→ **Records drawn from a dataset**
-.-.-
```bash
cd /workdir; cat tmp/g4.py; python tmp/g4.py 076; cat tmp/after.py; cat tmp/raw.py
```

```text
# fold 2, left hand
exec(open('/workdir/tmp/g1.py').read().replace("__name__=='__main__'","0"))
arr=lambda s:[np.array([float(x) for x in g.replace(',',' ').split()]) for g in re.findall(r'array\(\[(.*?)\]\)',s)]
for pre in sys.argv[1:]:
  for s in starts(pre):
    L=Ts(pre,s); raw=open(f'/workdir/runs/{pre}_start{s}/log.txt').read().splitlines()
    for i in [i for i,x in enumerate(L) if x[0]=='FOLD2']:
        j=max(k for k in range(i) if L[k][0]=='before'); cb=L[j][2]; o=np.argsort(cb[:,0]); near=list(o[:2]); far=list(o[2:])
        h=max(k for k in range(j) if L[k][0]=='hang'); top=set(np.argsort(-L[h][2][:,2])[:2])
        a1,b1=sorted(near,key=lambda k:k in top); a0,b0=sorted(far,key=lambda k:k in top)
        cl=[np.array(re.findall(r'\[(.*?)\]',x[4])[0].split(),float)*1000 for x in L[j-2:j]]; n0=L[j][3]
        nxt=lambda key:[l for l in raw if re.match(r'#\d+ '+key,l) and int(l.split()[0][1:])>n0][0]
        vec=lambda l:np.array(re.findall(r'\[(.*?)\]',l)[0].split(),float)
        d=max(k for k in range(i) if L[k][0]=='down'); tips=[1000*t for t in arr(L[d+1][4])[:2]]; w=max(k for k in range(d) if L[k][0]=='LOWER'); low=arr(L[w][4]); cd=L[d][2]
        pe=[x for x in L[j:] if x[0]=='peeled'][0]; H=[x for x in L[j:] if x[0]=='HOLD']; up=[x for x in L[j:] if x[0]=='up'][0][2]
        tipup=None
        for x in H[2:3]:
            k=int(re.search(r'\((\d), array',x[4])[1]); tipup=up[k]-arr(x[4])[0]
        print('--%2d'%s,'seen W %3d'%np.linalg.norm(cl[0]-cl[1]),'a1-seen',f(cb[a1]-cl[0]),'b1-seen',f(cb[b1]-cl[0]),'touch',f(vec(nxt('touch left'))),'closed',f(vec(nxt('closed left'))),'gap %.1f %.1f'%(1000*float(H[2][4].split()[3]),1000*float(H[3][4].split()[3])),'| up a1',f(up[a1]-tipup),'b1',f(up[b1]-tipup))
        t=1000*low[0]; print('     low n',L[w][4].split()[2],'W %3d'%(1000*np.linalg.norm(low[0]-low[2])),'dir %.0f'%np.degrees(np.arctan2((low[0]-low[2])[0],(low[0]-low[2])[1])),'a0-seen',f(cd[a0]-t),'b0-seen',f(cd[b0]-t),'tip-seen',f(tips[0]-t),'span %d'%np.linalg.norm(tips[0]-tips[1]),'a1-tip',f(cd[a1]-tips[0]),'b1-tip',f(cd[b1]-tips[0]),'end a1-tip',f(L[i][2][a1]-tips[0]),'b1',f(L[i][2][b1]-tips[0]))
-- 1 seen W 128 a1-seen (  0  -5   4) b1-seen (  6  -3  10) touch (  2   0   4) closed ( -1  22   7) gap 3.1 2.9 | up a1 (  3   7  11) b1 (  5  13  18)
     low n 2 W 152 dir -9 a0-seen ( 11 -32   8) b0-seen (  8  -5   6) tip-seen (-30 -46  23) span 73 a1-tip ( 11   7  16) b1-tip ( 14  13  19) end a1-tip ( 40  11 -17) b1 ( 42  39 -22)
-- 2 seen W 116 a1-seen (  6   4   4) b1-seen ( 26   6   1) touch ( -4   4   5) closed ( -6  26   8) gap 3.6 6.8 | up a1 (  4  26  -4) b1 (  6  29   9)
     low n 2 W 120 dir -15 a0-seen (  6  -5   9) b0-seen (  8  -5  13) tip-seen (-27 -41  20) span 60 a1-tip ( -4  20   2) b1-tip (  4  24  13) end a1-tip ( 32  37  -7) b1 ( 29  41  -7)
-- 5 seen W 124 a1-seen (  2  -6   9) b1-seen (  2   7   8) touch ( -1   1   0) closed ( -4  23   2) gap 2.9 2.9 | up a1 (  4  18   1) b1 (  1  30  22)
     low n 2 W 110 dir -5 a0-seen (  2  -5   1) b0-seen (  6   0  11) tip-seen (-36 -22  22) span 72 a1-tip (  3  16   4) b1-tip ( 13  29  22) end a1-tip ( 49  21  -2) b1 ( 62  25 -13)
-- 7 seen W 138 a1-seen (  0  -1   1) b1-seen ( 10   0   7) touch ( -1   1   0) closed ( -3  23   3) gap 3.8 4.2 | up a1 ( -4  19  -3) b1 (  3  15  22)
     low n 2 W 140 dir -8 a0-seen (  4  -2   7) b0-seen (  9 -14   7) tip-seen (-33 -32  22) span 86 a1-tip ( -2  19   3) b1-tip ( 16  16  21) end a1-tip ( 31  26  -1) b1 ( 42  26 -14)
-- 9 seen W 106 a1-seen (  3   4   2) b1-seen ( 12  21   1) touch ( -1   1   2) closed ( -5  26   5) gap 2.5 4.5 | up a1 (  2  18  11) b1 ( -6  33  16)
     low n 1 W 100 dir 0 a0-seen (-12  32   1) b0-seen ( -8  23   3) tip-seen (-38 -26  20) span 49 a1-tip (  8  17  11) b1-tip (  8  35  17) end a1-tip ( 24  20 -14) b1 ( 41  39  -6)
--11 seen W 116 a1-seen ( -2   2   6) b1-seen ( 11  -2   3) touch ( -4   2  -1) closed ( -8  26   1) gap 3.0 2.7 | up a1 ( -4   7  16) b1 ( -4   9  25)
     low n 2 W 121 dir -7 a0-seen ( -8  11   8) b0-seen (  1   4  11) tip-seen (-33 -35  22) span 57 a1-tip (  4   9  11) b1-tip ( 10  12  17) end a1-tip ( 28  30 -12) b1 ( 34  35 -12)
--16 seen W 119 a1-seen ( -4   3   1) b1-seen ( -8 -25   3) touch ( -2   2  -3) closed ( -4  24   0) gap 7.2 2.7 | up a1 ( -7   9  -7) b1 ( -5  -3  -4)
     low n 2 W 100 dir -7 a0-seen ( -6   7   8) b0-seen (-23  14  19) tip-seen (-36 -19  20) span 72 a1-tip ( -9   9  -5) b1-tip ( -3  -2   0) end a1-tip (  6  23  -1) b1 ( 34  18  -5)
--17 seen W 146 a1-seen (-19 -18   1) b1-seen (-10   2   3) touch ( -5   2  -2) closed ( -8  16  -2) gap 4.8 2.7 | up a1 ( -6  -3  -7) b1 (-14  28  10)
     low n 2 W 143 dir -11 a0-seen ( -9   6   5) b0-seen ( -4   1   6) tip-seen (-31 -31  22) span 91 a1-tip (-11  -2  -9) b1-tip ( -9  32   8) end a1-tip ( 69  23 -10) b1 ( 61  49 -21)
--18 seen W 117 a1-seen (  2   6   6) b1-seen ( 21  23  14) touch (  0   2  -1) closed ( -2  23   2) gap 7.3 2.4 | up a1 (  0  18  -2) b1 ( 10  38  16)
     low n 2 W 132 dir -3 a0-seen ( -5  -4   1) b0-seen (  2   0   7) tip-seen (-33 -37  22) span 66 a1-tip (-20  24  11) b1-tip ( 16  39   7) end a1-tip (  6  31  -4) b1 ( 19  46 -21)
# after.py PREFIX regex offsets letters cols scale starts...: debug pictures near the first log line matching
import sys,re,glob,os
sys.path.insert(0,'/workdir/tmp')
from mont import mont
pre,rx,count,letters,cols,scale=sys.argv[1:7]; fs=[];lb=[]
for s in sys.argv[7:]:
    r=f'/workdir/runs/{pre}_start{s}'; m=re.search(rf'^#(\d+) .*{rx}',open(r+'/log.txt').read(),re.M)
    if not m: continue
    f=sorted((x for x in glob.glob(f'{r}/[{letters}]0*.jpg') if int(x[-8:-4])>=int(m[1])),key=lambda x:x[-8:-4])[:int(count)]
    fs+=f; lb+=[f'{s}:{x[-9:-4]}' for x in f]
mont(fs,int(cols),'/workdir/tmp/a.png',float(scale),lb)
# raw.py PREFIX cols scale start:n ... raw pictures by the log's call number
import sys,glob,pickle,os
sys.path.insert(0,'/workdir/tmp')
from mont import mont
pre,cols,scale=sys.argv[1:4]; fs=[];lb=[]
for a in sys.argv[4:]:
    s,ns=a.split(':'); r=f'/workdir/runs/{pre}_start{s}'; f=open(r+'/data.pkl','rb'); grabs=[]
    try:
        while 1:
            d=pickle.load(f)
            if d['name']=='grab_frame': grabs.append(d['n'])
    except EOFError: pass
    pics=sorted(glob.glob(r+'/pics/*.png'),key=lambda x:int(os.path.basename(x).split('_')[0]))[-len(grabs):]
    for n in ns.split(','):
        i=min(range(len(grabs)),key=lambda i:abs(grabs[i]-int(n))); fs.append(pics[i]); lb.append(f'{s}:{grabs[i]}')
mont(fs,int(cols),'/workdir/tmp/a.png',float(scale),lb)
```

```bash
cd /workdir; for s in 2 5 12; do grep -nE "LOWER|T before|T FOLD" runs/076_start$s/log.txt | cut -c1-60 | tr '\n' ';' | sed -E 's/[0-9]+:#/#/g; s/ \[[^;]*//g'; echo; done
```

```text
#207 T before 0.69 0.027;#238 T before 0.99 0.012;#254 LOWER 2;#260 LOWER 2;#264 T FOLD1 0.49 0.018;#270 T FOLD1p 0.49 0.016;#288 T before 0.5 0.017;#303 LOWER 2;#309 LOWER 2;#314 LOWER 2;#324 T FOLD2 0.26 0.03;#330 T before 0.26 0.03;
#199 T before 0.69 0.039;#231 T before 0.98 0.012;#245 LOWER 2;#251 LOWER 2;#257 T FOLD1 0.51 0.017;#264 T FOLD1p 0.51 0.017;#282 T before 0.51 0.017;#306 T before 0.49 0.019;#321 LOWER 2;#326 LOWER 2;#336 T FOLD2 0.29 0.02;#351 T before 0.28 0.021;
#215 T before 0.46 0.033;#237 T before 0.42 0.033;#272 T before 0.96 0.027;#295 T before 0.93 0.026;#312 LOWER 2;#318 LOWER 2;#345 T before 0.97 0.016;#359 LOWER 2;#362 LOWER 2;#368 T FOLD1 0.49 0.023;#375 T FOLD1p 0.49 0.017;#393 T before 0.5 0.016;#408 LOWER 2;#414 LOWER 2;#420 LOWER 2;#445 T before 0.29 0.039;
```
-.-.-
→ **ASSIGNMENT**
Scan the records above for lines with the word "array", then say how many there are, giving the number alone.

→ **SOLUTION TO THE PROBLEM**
4